Speaking of heights, WOMADelaide’s visual arts centrepiece As the World Tipped had audiences huddling on the grass at Frome Park each night to watch the 13m aerial spectacular created by British-born, Sydney-based director Nigel Jamieson and pioneering British company Wired Aerial Theatre in 2009.
It opened with seven performers manning an “extinction desk”, crossing off species after species before negotiations reached tumult at the Copenhagen summit. Their world then literally tipped, the stage gradually becoming vertical until the performers were suspended in the air, gripping on to the frame for dear life. The stage became a giant canvas for footage of climate disasters such as floods and bushfires, and a backdrop for acrobatics, the work representing a clear call to action for the climate.
The sentiment was also echoed in the Adelaide Festival’s Australian premiere of jewel-like family-friendly physical theatre piece Dimanche, created by Belgium-based companies Chaliwate and Focus, in which the performers used the contours of their bodies as set pieces and brought to life puppets with stunning realism to give a stern ecological warning.
Such synchronicity between performers was something to behold, a gift granted to audiences by many of the artists at WOMADelaide, perhaps none more so than Welsh classical harpist Catrin Finch and griot kora master Seckou Keita on Saturday.

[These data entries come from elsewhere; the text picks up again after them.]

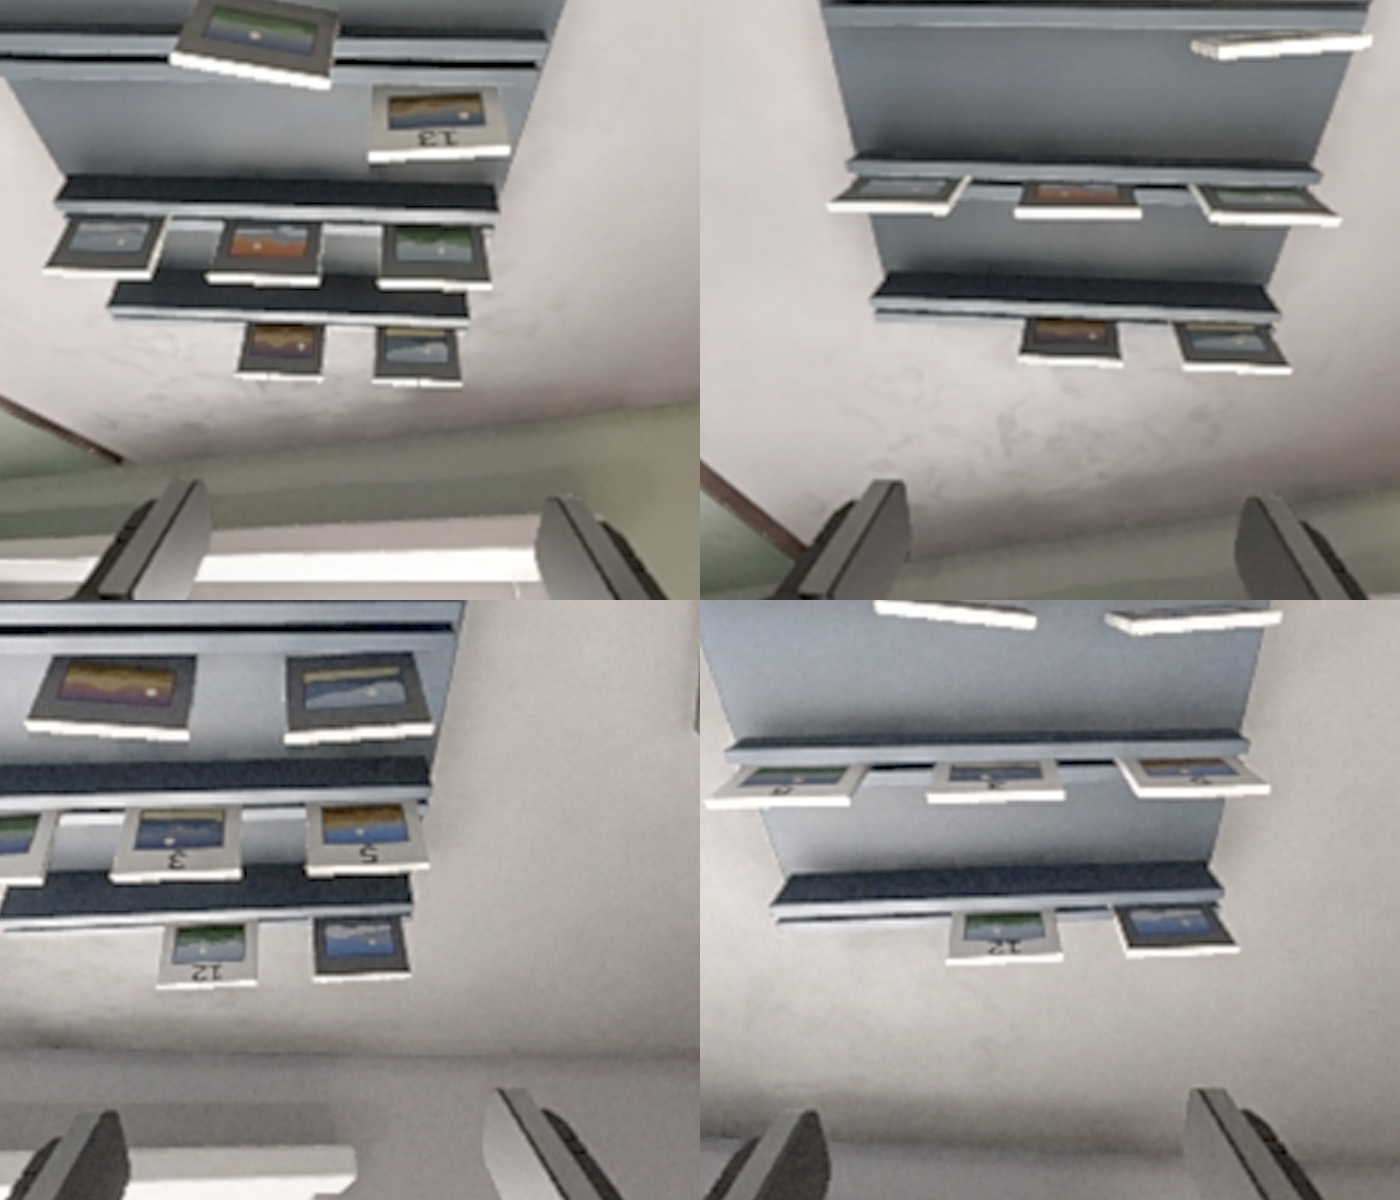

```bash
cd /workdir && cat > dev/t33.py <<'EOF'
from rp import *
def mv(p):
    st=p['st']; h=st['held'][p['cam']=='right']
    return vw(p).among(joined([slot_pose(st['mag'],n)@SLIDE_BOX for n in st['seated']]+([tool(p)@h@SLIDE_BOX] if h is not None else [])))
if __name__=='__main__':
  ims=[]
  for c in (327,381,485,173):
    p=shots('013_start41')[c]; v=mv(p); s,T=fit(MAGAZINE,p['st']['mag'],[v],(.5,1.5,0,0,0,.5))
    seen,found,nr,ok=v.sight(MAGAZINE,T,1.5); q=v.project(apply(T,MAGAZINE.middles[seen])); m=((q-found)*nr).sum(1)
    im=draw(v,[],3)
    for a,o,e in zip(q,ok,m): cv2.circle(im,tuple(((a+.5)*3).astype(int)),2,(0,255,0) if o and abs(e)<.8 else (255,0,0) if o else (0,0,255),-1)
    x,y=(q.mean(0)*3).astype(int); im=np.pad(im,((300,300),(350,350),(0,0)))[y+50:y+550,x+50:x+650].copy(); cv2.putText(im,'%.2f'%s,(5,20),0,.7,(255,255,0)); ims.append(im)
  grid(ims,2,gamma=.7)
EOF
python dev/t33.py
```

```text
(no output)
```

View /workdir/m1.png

Beneath the pine trees, on one of the smaller stages that became known for its bickering colony of fruit bats overhead (atmospheric or downright annoying, depending on who you talked to), the crowd sat mesmerised. In 1677 the French took over the island of Goree in Senegal, Keita told the crowd, saying, “the only way people can express their joy is through music”, before lunging in to a performance of their song 1677. Joy was an apt description for the way their sounds moved together as they smiled at each other on stage through the harp strings.
Also on Saturday, New Zealand-born singer-songwriter Aldous Harding had the crowd singing along to her hit from last year, The Barrel in the sun. Meanwhile, the “Golden Voice of Africa”, Malian musician and activist Salif Keita drew a huge crowd to close the night on his farewell tour with his magnificent band.
On Sunday, back at the bat stage, Finnish all-female vocal folk-hop quartet Tuuletar taught the audience how to say “Happy International Women’s Day” in their native language.
Their inimitable sound conjured the frosty Nordic wind before breaking down to an improvised rap battle of poems selected by audience members from 19th-century Finnish national epic The Kalevala. The latter was a technique used to take poetry into schools in Finland and, judging from the smiling children in the audience, it has been very successful.
Future soul quartet Hiatus Kaiyote, led by Nai Palm in a sparkled black bodysuit, had a prime slot on Sunday night, Palm wishing the crowd a happy IWD (and keyboardist Simon Mavin a happy birthday several times) between her spellbinding melodic grooves.
Hiatus Kaiyote was recently chosen by American jazz legend Herbie Hancock to be part of the Hollywood Bowl’s 2020 jazz series, a season also featuring Sheryl Crowe and Debbie Harry. For a Melbourne-formed group whose star continues to rise overseas, it was warming to see such an enthusiastic local audience.
Eighty-year-old American soul icon Mavis Staples attracted a huge crowd on the main stage on Monday afternoon ahead of Matt Corby’s closing slot that night.
The mood of the festival was summed up by Femi Koleoso, from young London jazz outfit Ezra Collective, who addressed the sweaty audience from behind his drum kit.
“Music is the great equaliser,” he said.
“There are people here who are older than my parents and there are people younger than me but we all look the same when we’re dancing to Afro jazz.”
Bridget Cormack travelled to Adelaide with the assistance of the Adelaide Festival and WOMADelaide.